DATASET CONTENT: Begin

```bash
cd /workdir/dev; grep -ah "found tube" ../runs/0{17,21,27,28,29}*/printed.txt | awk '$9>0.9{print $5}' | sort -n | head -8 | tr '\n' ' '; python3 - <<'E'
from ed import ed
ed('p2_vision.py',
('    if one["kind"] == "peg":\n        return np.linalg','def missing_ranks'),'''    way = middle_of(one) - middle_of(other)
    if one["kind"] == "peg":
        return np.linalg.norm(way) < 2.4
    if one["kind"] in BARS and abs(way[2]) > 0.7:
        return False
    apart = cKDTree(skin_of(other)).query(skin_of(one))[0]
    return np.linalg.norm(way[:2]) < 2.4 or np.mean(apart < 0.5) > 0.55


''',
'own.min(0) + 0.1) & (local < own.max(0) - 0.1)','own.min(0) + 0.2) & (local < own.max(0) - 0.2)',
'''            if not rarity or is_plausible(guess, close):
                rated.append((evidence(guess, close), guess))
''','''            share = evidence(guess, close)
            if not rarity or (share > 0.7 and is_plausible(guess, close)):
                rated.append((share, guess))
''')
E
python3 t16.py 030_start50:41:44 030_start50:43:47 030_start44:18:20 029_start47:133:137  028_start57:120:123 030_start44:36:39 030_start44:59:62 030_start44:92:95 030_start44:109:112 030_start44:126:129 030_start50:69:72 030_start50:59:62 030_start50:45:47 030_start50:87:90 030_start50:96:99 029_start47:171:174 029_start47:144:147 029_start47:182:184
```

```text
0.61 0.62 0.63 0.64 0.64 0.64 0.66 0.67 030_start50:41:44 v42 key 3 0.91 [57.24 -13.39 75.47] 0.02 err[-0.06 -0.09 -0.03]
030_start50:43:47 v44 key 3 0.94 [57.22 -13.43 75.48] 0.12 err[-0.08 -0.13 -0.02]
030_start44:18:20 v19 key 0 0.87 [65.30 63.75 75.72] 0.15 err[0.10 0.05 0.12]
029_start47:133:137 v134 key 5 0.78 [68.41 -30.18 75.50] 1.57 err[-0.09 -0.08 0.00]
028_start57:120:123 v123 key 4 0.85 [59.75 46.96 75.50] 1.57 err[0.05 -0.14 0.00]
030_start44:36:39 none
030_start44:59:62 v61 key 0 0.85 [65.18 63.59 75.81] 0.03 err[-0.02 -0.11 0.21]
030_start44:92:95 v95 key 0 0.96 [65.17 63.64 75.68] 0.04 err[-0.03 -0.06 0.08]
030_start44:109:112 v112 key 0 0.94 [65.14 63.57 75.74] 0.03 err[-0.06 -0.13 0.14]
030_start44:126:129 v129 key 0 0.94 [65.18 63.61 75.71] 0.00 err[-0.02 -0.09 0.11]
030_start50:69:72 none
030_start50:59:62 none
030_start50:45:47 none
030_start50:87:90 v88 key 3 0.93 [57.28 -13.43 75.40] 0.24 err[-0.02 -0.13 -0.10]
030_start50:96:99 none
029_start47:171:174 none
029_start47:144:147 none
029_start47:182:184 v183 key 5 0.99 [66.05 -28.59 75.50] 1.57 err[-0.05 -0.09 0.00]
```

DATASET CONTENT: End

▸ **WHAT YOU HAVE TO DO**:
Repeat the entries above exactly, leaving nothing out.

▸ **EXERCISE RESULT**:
```bash
cd /workdir/dev; grep -ah "found tube" ../runs/0{17,21,27,28,29}*/printed.txt | awk '$9>0.9{print $5}' | sort -n | head -8 | tr '\n' ' '; python3 - <<'E'
from ed import ed
ed('p2_vision.py',
('    if one["kind"] == "peg":\n        return np.linalg','def missing_ranks'),'''    way = middle_of(one) - middle_of(other)
    if one["kind"] == "peg":
        return np.linalg.norm(way) < 2.4
    if one["kind"] in BARS and abs(way[2]) > 0.7:
        return False
    apart = cKDTree(skin_of(other)).query(skin_of(one))[0]
    return np.linalg.norm(way[:2]) < 2.4 or np.mean(apart < 0.5) > 0.55


''',
'own.min(0) + 0.1) & (local < own.max(0) - 0.1)','own.min(0) + 0.2) & (local < own.max(0) - 0.2)',
'''            if not rarity or is_plausible(guess, close):
                rated.append((evidence(guess, close), guess))
''','''            share = evidence(guess, close)
            if not rarity or (share > 0.7 and is_plausible(guess, close)):
                rated.append((share, guess))
''')
E
python3 t16.py 030_start50:41:44 030_start50:43:47 030_start44:18:20 029_start47:133:137  028_start57:120:123 030_start44:36:39 030_start44:59:62 030_start44:92:95 030_start44:109:112 030_start44:126:129 030_start50:69:72 030_start50:59:62 030_start50:45:47 030_start50:87:90 030_start50:96:99 029_start47:171:174 029_start47:144:147 029_start47:182:184
```

```text
0.61 0.62 0.63 0.64 0.64 0.64 0.66 0.67 030_start50:41:44 v42 key 3 0.91 [57.24 -13.39 75.47] 0.02 err[-0.06 -0.09 -0.03]
030_start50:43:47 v44 key 3 0.94 [57.22 -13.43 75.48] 0.12 err[-0.08 -0.13 -0.02]
030_start44:18:20 v19 key 0 0.87 [65.30 63.75 75.72] 0.15 err[0.10 0.05 0.12]
029_start47:133:137 v134 key 5 0.78 [68.41 -30.18 75.50] 1.57 err[-0.09 -0.08 0.00]
028_start57:120:123 v123 key 4 0.85 [59.75 46.96 75.50] 1.57 err[0.05 -0.14 0.00]
030_start44:36:39 none
030_start44:59:62 v61 key 0 0.85 [65.18 63.59 75.81] 0.03 err[-0.02 -0.11 0.21]
030_start44:92:95 v95 key 0 0.96 [65.17 63.64 75.68] 0.04 err[-0.03 -0.06 0.08]
030_start44:109:112 v112 key 0 0.94 [65.14 63.57 75.74] 0.03 err[-0.06 -0.13 0.14]
030_start44:126:129 v129 key 0 0.94 [65.18 63.61 75.71] 0.00 err[-0.02 -0.09 0.11]
030_start50:69:72 none
030_start50:59:62 none
030_start50:45:47 none
030_start50:87:90 v88 key 3 0.93 [57.28 -13.43 75.40] 0.24 err[-0.02 -0.13 -0.10]
030_start50:96:99 none
029_start47:171:174 none
029_start47:144:147 none
029_start47:182:184 v183 key 5 0.99 [66.05 -28.59 75.50] 1.57 err[-0.05 -0.09 0.00]
```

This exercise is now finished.